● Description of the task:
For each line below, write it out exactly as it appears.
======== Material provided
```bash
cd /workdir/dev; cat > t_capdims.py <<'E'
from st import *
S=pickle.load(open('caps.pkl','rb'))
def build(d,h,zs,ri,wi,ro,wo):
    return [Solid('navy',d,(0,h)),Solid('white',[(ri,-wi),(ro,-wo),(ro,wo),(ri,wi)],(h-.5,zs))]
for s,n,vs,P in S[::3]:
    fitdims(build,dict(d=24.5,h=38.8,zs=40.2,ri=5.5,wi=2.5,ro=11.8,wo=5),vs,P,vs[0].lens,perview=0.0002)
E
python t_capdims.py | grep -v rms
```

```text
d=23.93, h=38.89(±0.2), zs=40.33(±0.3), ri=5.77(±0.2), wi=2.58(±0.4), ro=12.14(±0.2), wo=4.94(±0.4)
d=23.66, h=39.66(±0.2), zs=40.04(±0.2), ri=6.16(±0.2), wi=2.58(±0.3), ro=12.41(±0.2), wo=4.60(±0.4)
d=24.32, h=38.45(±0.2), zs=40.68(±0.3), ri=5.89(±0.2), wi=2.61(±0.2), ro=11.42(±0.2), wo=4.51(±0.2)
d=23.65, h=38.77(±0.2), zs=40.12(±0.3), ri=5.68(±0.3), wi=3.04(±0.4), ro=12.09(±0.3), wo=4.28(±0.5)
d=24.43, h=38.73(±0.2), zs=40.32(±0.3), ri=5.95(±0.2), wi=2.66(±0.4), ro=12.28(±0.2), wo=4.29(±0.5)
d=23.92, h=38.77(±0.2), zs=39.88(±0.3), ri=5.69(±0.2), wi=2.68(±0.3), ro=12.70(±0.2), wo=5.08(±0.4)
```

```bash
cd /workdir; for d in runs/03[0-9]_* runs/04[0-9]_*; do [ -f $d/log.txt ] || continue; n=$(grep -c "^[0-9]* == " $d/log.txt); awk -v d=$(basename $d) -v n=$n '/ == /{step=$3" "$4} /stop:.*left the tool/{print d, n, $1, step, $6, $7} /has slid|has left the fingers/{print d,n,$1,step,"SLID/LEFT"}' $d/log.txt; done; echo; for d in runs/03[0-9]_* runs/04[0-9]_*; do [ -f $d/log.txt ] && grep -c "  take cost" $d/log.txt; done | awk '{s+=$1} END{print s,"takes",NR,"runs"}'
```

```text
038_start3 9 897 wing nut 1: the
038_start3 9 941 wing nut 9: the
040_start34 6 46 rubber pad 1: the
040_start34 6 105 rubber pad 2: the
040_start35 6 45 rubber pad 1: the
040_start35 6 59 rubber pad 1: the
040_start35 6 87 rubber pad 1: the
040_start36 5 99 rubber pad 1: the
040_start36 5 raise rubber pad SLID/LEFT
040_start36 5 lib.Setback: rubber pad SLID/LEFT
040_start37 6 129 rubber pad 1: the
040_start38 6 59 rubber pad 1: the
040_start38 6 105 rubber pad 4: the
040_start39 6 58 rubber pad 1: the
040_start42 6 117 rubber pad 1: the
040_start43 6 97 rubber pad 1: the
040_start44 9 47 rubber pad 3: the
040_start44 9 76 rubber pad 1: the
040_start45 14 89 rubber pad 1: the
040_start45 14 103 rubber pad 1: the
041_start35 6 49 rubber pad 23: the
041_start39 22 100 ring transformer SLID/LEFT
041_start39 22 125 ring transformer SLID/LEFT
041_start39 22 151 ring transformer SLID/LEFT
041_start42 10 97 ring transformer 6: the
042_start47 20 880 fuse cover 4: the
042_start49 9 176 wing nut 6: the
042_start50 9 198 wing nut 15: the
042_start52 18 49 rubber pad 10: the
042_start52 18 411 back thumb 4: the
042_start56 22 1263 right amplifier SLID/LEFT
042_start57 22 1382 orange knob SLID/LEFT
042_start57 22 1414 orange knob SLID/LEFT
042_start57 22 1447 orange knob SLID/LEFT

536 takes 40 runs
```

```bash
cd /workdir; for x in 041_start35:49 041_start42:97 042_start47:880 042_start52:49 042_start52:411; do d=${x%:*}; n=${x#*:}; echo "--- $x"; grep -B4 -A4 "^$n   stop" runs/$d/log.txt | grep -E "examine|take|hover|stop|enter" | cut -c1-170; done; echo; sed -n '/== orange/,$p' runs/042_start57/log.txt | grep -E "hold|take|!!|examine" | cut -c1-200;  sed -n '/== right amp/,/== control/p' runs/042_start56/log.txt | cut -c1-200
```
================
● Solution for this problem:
```bash
cd /workdir/dev; cat > t_capdims.py <<'E'
from st import *
S=pickle.load(open('caps.pkl','rb'))
def build(d,h,zs,ri,wi,ro,wo):
    return [Solid('navy',d,(0,h)),Solid('white',[(ri,-wi),(ro,-wo),(ro,wo),(ri,wi)],(h-.5,zs))]
for s,n,vs,P in S[::3]:
    fitdims(build,dict(d=24.5,h=38.8,zs=40.2,ri=5.5,wi=2.5,ro=11.8,wo=5),vs,P,vs[0].lens,perview=0.0002)
E
python t_capdims.py | grep -v rms
```

```text
d=23.93, h=38.89(±0.2), zs=40.33(±0.3), ri=5.77(±0.2), wi=2.58(±0.4), ro=12.14(±0.2), wo=4.94(±0.4)
d=23.66, h=39.66(±0.2), zs=40.04(±0.2), ri=6.16(±0.2), wi=2.58(±0.3), ro=12.41(±0.2), wo=4.60(±0.4)
d=24.32, h=38.45(±0.2), zs=40.68(±0.3), ri=5.89(±0.2), wi=2.61(±0.2), ro=11.42(±0.2), wo=4.51(±0.2)
d=23.65, h=38.77(±0.2), zs=40.12(±0.3), ri=5.68(±0.3), wi=3.04(±0.4), ro=12.09(±0.3), wo=4.28(±0.5)
d=24.43, h=38.73(±0.2), zs=40.32(±0.3), ri=5.95(±0.2), wi=2.66(±0.4), ro=12.28(±0.2), wo=4.29(±0.5)
d=23.92, h=38.77(±0.2), zs=39.88(±0.3), ri=5.69(±0.2), wi=2.68(±0.3), ro=12.70(±0.2), wo=5.08(±0.4)
```

```bash
cd /workdir; for d in runs/03[0-9]_* runs/04[0-9]_*; do [ -f $d/log.txt ] || continue; n=$(grep -c "^[0-9]* == " $d/log.txt); awk -v d=$(basename $d) -v n=$n '/ == /{step=$3" "$4} /stop:.*left the tool/{print d, n, $1, step, $6, $7} /has slid|has left the fingers/{print d,n,$1,step,"SLID/LEFT"}' $d/log.txt; done; echo; for d in runs/03[0-9]_* runs/04[0-9]_*; do [ -f $d/log.txt ] && grep -c "  take cost" $d/log.txt; done | awk '{s+=$1} END{print s,"takes",NR,"runs"}'
```

```text
038_start3 9 897 wing nut 1: the
038_start3 9 941 wing nut 9: the
040_start34 6 46 rubber pad 1: the
040_start34 6 105 rubber pad 2: the
040_start35 6 45 rubber pad 1: the
040_start35 6 59 rubber pad 1: the
040_start35 6 87 rubber pad 1: the
040_start36 5 99 rubber pad 1: the
040_start36 5 raise rubber pad SLID/LEFT
040_start36 5 lib.Setback: rubber pad SLID/LEFT
040_start37 6 129 rubber pad 1: the
040_start38 6 59 rubber pad 1: the
040_start38 6 105 rubber pad 4: the
040_start39 6 58 rubber pad 1: the
040_start42 6 117 rubber pad 1: the
040_start43 6 97 rubber pad 1: the
040_start44 9 47 rubber pad 3: the
040_start44 9 76 rubber pad 1: the
040_start45 14 89 rubber pad 1: the
040_start45 14 103 rubber pad 1: the
041_start35 6 49 rubber pad 23: the
041_start39 22 100 ring transformer SLID/LEFT
041_start39 22 125 ring transformer SLID/LEFT
041_start39 22 151 ring transformer SLID/LEFT
041_start42 10 97 ring transformer 6: the
042_start47 20 880 fuse cover 4: the
042_start49 9 176 wing nut 6: the
042_start50 9 198 wing nut 15: the
042_start52 18 49 rubber pad 10: the
042_start52 18 411 back thumb 4: the
042_start56 22 1263 right amplifier SLID/LEFT
042_start57 22 1382 orange knob SLID/LEFT
042_start57 22 1414 orange knob SLID/LEFT
042_start57 22 1447 orange knob SLID/LEFT

536 takes 40 runs
```

```bash
cd /workdir; for x in 041_start35:49 041_start42:97 042_start47:880 042_start52:49 042_start52:411; do d=${x%:*}; n=${x#*:}; echo "--- $x"; grep -B4 -A4 "^$n   stop" runs/$d/log.txt | grep -E "examine|take|hover|stop|enter" | cut -c1-170; done; echo; sed -n '/== orange/,$p' runs/042_start57/log.txt | grep -E "hold|take|!!|examine" | cut -c1-200;  sed -n '/== right amp/,/== control/p' runs/042_start56/log.txt | cut -c1-200
```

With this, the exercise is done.